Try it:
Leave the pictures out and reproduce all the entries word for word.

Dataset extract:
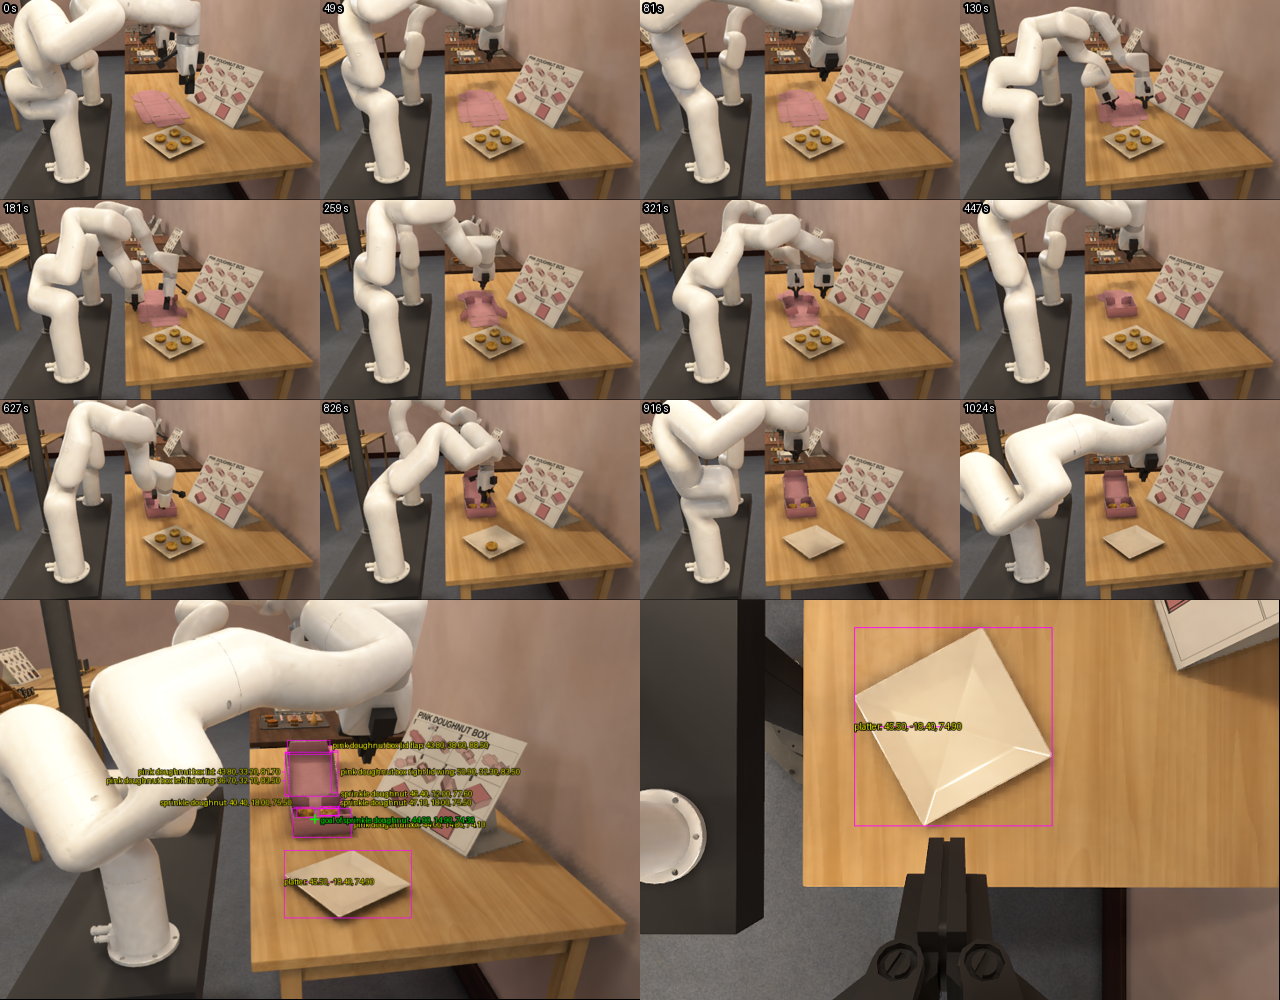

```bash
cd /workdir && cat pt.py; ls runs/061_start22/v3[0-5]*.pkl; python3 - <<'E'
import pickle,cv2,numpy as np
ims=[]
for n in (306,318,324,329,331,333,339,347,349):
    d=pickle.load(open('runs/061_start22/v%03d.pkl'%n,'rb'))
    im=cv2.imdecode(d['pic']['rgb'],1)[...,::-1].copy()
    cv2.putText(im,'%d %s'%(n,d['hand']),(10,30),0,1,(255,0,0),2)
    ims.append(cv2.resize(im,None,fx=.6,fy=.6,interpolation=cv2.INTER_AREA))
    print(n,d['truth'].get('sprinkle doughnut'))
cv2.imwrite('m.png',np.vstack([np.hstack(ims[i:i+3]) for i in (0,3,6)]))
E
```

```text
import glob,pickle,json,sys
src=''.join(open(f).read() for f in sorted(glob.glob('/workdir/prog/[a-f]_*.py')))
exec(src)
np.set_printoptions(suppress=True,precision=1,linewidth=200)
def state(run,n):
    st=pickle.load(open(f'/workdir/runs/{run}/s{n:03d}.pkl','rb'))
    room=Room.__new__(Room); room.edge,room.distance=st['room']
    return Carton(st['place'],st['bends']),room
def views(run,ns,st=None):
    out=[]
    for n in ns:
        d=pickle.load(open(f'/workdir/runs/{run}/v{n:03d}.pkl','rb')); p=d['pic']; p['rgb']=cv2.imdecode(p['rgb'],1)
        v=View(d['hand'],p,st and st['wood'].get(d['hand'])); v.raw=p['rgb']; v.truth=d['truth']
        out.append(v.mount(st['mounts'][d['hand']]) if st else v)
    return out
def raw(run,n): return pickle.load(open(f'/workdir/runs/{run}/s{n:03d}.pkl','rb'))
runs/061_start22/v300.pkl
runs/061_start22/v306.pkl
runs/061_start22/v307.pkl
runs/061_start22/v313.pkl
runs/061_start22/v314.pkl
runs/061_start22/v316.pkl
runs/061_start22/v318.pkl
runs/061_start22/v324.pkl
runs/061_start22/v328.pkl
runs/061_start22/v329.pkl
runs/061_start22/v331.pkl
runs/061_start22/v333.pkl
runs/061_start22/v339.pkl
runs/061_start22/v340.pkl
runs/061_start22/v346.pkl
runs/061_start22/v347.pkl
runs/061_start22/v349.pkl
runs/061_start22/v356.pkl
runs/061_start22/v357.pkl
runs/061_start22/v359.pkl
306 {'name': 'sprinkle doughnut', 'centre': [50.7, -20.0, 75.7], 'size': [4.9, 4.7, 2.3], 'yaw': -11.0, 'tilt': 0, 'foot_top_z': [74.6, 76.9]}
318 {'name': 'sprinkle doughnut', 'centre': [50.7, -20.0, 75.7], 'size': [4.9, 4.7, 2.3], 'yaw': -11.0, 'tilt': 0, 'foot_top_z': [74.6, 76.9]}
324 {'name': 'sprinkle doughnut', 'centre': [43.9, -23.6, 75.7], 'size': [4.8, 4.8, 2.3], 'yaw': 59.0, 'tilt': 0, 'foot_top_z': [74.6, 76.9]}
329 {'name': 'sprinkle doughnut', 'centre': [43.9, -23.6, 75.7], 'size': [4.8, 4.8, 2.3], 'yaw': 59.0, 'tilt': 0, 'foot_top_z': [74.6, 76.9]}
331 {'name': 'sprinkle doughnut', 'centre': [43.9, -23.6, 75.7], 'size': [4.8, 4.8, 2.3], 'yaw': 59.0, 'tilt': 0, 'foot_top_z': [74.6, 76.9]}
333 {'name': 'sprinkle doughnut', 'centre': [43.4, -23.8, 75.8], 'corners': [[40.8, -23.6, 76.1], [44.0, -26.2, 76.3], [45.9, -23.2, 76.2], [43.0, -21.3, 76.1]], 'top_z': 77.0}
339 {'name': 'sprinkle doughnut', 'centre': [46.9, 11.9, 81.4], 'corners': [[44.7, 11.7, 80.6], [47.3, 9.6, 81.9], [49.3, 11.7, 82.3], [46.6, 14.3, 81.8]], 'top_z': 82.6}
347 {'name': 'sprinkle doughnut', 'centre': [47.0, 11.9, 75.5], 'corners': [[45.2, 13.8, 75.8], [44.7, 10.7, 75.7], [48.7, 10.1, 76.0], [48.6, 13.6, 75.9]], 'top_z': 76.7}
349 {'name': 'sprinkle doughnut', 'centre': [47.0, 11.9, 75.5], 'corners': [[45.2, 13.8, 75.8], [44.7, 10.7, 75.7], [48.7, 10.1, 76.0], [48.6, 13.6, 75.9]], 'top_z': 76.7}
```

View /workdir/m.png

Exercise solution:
```bash
cd /workdir && cat pt.py; ls runs/061_start22/v3[0-5]*.pkl; python3 - <<'E'
import pickle,cv2,numpy as np
ims=[]
for n in (306,318,324,329,331,333,339,347,349):
    d=pickle.load(open('runs/061_start22/v%03d.pkl'%n,'rb'))
    im=cv2.imdecode(d['pic']['rgb'],1)[...,::-1].copy()
    cv2.putText(im,'%d %s'%(n,d['hand']),(10,30),0,1,(255,0,0),2)
    ims.append(cv2.resize(im,None,fx=.6,fy=.6,interpolation=cv2.INTER_AREA))
    print(n,d['truth'].get('sprinkle doughnut'))
cv2.imwrite('m.png',np.vstack([np.hstack(ims[i:i+3]) for i in (0,3,6)]))
E
```

```text
import glob,pickle,json,sys
src=''.join(open(f).read() for f in sorted(glob.glob('/workdir/prog/[a-f]_*.py')))
exec(src)
np.set_printoptions(suppress=True,precision=1,linewidth=200)
def state(run,n):
    st=pickle.load(open(f'/workdir/runs/{run}/s{n:03d}.pkl','rb'))
    room=Room.__new__(Room); room.edge,room.distance=st['room']
    return Carton(st['place'],st['bends']),room
def views(run,ns,st=None):
    out=[]
    for n in ns:
        d=pickle.load(open(f'/workdir/runs/{run}/v{n:03d}.pkl','rb')); p=d['pic']; p['rgb']=cv2.imdecode(p['rgb'],1)
        v=View(d['hand'],p,st and st['wood'].get(d['hand'])); v.raw=p['rgb']; v.truth=d['truth']
        out.append(v.mount(st['mounts'][d['hand']]) if st else v)
    return out
def raw(run,n): return pickle.load(open(f'/workdir/runs/{run}/s{n:03d}.pkl','rb'))
runs/061_start22/v300.pkl
runs/061_start22/v306.pkl
runs/061_start22/v307.pkl
runs/061_start22/v313.pkl
runs/061_start22/v314.pkl
runs/061_start22/v316.pkl
runs/061_start22/v318.pkl
runs/061_start22/v324.pkl
runs/061_start22/v328.pkl
runs/061_start22/v329.pkl
runs/061_start22/v331.pkl
runs/061_start22/v333.pkl
runs/061_start22/v339.pkl
runs/061_start22/v340.pkl
runs/061_start22/v346.pkl
runs/061_start22/v347.pkl
runs/061_start22/v349.pkl
runs/061_start22/v356.pkl
runs/061_start22/v357.pkl
runs/061_start22/v359.pkl
306 {'name': 'sprinkle doughnut', 'centre': [50.7, -20.0, 75.7], 'size': [4.9, 4.7, 2.3], 'yaw': -11.0, 'tilt': 0, 'foot_top_z': [74.6, 76.9]}
318 {'name': 'sprinkle doughnut', 'centre': [50.7, -20.0, 75.7], 'size': [4.9, 4.7, 2.3], 'yaw': -11.0, 'tilt': 0, 'foot_top_z': [74.6, 76.9]}
324 {'name': 'sprinkle doughnut', 'centre': [43.9, -23.6, 75.7], 'size': [4.8, 4.8, 2.3], 'yaw': 59.0, 'tilt': 0, 'foot_top_z': [74.6, 76.9]}
329 {'name': 'sprinkle doughnut', 'centre': [43.9, -23.6, 75.7], 'size': [4.8, 4.8, 2.3], 'yaw': 59.0, 'tilt': 0, 'foot_top_z': [74.6, 76.9]}
331 {'name': 'sprinkle doughnut', 'centre': [43.9, -23.6, 75.7], 'size': [4.8, 4.8, 2.3], 'yaw': 59.0, 'tilt': 0, 'foot_top_z': [74.6, 76.9]}
333 {'name': 'sprinkle doughnut', 'centre': [43.4, -23.8, 75.8], 'corners': [[40.8, -23.6, 76.1], [44.0, -26.2, 76.3], [45.9, -23.2, 76.2], [43.0, -21.3, 76.1]], 'top_z': 77.0}
339 {'name': 'sprinkle doughnut', 'centre': [46.9, 11.9, 81.4], 'corners': [[44.7, 11.7, 80.6], [47.3, 9.6, 81.9], [49.3, 11.7, 82.3], [46.6, 14.3, 81.8]], 'top_z': 82.6}
347 {'name': 'sprinkle doughnut', 'centre': [47.0, 11.9, 75.5], 'corners': [[45.2, 13.8, 75.8], [44.7, 10.7, 75.7], [48.7, 10.1, 76.0], [48.6, 13.6, 75.9]], 'top_z': 76.7}
349 {'name': 'sprinkle doughnut', 'centre': [47.0, 11.9, 75.5], 'corners': [[45.2, 13.8, 75.8], [44.7, 10.7, 75.7], [48.7, 10.1, 76.0], [48.6, 13.6, 75.9]], 'top_z': 76.7}
```

View /workdir/m.png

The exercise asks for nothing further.